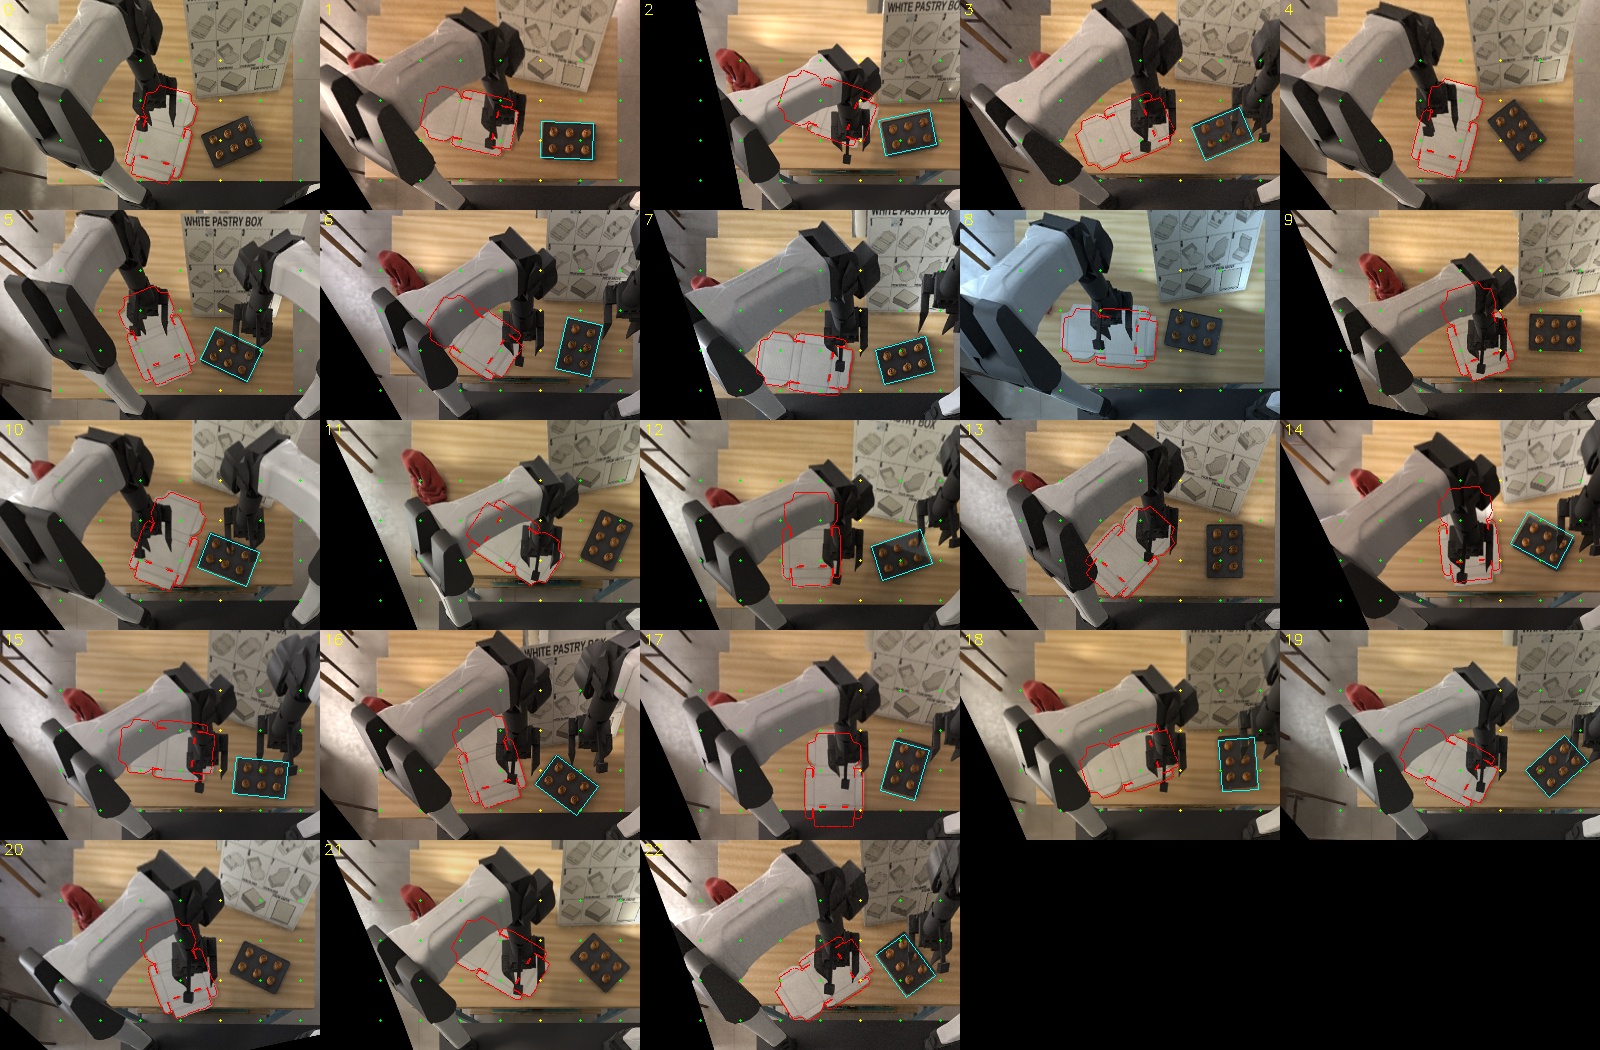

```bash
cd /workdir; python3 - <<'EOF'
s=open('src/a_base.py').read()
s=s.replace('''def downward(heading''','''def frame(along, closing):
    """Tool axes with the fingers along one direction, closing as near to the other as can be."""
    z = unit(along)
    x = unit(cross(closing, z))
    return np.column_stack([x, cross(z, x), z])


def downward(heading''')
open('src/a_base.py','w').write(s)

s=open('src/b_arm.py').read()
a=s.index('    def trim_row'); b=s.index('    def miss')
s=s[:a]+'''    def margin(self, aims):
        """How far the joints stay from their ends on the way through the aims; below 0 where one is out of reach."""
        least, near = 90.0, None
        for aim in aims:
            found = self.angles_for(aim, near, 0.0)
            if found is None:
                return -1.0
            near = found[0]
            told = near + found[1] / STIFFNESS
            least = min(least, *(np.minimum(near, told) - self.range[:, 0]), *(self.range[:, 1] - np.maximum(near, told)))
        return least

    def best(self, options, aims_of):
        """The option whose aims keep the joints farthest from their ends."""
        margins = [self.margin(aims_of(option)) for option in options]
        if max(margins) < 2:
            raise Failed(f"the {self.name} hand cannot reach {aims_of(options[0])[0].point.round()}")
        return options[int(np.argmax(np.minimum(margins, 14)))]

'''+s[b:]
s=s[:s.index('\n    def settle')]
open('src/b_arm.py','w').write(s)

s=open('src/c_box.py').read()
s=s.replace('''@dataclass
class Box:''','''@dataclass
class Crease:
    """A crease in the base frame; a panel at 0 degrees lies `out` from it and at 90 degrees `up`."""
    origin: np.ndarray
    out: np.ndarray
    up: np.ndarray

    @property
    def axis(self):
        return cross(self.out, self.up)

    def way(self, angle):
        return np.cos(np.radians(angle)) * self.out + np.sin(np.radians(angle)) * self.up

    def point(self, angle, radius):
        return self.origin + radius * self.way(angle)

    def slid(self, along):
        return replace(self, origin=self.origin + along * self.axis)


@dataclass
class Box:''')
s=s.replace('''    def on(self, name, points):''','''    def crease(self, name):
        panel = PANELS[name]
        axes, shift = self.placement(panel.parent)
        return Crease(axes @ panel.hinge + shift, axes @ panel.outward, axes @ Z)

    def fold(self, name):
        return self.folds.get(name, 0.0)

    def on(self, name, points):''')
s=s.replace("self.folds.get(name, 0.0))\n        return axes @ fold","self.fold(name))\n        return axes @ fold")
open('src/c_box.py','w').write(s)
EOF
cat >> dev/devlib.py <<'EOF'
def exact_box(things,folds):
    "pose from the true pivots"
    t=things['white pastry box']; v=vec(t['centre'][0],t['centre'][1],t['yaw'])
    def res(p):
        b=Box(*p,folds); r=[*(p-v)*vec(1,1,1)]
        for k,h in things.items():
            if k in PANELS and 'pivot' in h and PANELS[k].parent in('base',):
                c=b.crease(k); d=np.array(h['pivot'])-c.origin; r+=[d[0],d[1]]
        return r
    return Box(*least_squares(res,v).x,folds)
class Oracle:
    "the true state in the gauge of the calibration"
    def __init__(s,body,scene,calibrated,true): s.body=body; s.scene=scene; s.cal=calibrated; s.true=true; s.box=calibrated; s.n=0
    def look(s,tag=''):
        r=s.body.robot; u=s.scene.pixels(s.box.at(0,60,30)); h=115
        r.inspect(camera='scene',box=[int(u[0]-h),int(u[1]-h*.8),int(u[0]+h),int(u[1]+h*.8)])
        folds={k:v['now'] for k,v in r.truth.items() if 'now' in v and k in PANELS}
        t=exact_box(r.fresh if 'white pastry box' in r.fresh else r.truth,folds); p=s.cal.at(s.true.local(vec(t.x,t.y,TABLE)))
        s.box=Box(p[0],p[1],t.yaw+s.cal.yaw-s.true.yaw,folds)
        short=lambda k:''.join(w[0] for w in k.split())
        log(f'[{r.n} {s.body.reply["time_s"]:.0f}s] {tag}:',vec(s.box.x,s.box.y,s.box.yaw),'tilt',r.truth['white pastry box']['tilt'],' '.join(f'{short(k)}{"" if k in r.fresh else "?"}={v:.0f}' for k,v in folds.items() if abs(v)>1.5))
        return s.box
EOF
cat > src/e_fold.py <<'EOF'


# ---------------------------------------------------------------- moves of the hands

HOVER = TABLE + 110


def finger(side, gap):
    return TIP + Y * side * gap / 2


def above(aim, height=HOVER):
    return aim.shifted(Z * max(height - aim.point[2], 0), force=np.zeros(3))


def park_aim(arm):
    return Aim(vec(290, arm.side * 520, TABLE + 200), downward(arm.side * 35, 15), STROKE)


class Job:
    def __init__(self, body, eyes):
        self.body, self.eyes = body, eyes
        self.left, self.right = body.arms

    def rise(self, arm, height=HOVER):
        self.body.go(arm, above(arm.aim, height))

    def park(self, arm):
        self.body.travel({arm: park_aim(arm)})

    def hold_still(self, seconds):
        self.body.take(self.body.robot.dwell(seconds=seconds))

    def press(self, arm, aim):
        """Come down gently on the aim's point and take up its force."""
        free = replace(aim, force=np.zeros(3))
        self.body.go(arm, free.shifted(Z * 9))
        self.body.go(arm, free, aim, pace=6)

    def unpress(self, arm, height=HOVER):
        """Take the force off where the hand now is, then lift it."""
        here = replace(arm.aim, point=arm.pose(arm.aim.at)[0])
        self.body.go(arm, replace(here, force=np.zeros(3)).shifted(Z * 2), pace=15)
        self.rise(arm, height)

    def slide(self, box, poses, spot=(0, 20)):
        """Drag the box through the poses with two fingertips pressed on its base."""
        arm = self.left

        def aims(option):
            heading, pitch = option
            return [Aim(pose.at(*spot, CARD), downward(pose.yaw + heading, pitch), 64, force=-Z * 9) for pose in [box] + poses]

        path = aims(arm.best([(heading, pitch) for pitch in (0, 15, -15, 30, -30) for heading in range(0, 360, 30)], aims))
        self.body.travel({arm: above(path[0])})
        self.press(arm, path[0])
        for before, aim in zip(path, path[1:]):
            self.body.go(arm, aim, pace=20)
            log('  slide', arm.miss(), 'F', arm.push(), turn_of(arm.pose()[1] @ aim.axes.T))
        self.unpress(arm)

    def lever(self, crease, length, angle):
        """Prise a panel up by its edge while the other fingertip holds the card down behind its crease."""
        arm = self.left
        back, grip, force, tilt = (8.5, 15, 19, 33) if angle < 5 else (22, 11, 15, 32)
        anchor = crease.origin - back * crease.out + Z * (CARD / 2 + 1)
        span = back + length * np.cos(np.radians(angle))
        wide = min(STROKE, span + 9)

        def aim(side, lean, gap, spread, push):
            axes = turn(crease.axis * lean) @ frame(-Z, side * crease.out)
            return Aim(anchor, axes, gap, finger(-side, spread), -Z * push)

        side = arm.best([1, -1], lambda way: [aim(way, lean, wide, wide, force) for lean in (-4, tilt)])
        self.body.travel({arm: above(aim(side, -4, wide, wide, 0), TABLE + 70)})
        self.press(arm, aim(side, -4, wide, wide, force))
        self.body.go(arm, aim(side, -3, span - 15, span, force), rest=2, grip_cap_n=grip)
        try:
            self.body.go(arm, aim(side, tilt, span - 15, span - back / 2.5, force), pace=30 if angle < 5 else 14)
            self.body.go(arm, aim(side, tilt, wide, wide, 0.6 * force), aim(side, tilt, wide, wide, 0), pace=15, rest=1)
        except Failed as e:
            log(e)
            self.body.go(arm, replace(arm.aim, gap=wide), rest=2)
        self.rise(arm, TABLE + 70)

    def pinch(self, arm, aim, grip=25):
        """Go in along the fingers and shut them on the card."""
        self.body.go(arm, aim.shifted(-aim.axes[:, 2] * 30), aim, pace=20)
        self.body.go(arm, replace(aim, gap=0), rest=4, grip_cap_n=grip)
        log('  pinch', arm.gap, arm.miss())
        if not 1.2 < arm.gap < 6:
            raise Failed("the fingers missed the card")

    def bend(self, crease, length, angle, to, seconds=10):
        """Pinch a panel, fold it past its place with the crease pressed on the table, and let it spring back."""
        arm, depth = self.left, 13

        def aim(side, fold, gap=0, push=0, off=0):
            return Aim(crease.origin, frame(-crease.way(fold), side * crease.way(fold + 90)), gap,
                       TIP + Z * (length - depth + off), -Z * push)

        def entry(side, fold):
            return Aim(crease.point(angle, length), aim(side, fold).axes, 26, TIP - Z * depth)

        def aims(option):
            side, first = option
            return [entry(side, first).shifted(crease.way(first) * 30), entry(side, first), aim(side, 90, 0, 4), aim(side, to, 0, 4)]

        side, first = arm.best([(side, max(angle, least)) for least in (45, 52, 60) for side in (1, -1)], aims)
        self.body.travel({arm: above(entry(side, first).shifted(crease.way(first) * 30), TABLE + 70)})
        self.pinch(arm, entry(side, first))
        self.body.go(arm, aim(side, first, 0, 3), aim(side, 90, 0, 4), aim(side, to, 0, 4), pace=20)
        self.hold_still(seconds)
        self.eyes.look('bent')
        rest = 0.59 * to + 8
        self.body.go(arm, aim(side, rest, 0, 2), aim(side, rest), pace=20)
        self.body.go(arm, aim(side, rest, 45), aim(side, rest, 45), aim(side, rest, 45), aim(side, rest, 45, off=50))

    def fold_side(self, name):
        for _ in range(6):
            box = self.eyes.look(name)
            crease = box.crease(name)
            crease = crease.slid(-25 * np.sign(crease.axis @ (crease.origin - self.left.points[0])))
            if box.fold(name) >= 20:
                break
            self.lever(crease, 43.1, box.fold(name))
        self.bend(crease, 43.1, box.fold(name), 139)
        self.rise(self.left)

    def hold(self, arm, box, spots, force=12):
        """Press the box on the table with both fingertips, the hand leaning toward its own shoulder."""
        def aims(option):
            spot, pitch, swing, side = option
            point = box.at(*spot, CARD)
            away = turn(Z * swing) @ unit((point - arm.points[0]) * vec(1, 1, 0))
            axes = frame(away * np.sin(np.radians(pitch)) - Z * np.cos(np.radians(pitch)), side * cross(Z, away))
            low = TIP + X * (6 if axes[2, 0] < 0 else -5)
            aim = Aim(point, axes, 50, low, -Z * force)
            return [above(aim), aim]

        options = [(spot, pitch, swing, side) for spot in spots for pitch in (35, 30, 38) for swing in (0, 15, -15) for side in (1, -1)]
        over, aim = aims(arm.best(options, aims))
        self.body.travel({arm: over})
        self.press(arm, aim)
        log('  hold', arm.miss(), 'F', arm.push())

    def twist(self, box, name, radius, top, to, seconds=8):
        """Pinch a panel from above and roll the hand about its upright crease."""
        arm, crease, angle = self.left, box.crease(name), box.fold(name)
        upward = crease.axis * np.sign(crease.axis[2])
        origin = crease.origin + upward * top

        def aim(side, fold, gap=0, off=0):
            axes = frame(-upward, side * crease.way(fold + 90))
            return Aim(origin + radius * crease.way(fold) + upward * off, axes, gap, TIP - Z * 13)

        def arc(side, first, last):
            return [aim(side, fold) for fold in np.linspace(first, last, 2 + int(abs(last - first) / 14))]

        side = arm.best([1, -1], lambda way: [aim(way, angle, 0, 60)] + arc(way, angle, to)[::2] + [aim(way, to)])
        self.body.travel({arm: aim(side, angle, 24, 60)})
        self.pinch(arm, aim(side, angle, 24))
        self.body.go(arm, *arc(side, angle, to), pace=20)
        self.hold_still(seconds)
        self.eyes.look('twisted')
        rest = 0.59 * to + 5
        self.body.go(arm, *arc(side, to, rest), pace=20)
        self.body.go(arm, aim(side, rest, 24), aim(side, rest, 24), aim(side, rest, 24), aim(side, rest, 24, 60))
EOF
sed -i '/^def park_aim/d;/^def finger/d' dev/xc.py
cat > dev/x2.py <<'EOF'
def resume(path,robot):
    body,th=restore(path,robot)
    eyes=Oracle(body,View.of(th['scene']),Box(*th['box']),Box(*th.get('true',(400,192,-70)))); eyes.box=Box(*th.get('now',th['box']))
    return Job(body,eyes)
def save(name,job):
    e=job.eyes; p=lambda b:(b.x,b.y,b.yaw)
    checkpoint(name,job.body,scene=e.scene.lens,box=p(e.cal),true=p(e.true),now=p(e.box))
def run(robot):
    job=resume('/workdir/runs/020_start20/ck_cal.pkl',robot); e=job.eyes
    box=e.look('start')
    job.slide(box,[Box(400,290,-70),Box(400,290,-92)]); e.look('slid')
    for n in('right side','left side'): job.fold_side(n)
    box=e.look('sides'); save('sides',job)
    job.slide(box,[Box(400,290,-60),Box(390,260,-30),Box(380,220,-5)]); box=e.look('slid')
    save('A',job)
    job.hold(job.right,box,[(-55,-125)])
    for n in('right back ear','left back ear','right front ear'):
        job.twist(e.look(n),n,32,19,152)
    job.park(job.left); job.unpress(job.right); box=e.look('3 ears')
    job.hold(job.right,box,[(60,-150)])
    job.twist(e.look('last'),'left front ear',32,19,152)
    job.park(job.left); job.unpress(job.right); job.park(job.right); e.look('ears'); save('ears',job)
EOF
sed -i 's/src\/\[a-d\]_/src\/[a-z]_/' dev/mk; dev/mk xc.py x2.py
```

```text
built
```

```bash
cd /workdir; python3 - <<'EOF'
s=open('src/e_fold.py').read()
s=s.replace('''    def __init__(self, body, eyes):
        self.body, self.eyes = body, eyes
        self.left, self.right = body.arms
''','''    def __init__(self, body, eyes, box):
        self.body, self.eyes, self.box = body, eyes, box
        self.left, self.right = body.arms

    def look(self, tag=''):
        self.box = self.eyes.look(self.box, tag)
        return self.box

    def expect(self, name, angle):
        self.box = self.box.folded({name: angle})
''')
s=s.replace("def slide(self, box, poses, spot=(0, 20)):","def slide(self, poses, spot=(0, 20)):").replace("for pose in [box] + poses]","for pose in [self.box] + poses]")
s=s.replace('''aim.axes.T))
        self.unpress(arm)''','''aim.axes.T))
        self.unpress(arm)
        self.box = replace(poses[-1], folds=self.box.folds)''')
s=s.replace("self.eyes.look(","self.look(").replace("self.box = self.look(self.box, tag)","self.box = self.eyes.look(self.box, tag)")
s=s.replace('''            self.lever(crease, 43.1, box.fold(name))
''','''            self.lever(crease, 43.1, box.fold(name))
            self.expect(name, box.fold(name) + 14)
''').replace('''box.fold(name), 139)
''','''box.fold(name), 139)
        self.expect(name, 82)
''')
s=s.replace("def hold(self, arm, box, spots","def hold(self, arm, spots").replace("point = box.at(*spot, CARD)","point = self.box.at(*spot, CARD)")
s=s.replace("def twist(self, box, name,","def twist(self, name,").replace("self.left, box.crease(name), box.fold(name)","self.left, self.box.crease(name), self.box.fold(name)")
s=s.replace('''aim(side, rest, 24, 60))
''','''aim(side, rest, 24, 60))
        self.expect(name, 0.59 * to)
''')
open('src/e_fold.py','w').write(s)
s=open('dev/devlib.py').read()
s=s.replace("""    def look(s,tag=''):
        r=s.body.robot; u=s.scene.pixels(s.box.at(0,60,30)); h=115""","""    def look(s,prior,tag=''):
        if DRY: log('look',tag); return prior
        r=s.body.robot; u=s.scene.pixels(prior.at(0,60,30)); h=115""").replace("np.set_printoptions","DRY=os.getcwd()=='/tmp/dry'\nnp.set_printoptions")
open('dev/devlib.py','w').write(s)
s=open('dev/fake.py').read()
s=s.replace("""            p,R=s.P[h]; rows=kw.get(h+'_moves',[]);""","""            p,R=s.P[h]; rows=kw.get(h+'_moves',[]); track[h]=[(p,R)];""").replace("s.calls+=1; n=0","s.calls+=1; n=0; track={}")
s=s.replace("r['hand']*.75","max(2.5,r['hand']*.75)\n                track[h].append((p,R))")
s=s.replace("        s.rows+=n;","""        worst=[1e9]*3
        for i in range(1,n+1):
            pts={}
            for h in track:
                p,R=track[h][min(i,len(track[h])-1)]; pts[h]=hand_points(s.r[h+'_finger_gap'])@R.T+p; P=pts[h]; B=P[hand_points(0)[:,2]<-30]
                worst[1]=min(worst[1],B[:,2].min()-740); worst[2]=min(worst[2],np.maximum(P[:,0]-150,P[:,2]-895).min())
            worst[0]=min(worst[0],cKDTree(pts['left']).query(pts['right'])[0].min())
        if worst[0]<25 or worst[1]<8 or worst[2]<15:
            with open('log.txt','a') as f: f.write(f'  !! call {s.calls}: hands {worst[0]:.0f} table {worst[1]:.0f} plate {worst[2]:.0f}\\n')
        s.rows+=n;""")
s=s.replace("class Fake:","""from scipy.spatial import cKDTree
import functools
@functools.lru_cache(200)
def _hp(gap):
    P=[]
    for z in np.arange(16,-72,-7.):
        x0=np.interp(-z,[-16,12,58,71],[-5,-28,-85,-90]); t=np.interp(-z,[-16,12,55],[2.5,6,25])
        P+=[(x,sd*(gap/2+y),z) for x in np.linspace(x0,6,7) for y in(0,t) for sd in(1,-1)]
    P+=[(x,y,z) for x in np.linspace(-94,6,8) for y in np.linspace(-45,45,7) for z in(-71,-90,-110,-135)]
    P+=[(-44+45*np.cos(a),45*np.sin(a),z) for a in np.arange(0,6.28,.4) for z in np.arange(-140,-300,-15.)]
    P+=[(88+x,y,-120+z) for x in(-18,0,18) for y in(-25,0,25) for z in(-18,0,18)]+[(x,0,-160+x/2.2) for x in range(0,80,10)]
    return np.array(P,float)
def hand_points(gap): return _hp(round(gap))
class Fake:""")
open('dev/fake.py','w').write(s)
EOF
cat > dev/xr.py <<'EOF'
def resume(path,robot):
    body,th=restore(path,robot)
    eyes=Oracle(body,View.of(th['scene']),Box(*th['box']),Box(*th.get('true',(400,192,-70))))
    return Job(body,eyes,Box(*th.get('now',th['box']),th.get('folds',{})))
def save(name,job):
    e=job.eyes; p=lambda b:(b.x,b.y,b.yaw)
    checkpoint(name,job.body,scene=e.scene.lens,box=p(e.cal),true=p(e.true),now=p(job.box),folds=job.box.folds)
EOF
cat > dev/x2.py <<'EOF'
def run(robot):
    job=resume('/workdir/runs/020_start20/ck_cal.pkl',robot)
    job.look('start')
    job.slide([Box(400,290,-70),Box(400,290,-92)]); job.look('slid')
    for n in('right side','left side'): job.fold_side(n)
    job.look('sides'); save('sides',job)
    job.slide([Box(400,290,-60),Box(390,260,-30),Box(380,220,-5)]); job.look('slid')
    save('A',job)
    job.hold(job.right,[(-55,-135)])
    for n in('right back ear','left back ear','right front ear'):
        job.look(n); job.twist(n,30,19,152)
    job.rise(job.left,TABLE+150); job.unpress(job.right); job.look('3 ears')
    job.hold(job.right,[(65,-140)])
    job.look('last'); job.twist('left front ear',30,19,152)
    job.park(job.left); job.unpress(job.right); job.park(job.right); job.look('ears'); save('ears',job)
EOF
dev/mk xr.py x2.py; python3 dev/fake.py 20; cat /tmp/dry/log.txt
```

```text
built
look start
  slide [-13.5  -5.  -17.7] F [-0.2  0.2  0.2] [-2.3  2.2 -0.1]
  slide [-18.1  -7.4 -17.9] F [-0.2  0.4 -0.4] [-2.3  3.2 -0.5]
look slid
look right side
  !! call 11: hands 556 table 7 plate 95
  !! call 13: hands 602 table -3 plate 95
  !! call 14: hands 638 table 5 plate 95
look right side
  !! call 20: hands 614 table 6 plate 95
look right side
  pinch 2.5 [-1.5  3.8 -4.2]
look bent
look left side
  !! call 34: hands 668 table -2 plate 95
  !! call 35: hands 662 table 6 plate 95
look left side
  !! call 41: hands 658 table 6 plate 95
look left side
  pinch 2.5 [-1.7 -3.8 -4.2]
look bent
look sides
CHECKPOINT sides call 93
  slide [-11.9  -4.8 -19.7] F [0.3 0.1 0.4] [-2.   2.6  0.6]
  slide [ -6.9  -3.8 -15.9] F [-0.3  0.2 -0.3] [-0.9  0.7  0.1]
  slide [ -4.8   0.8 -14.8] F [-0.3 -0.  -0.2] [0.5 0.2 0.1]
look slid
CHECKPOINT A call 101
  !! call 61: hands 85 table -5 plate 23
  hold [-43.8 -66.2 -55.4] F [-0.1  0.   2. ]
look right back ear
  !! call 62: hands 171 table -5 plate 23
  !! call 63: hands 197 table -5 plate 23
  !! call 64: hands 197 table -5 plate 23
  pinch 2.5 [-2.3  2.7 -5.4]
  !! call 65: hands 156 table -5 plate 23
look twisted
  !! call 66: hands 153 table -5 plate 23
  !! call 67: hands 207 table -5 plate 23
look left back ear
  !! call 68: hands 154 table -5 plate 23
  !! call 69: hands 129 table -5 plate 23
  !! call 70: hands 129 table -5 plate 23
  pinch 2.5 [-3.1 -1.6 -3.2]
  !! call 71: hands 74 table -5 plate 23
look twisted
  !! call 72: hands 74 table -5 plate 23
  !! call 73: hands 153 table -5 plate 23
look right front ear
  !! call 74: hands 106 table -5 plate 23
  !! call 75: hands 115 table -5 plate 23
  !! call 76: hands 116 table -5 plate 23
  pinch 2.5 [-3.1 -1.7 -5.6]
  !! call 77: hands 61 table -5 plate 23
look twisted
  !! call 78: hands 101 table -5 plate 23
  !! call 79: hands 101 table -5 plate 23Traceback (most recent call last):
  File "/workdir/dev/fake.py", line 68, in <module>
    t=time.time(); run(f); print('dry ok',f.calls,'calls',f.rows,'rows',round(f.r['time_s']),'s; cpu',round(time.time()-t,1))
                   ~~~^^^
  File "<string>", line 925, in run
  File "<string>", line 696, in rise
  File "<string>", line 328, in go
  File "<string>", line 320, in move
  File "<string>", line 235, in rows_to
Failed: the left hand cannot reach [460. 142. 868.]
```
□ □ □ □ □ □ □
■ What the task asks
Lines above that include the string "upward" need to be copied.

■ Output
        upward = crease.axis * np.sign(crease.axis[2])
        origin = crease.origin + upward * top
            axes = frame(-upward, side * crease.way(fold + 90))
            return Aim(origin + radius * crease.way(fold) + upward * off, axes, gap, TIP - Z * 13)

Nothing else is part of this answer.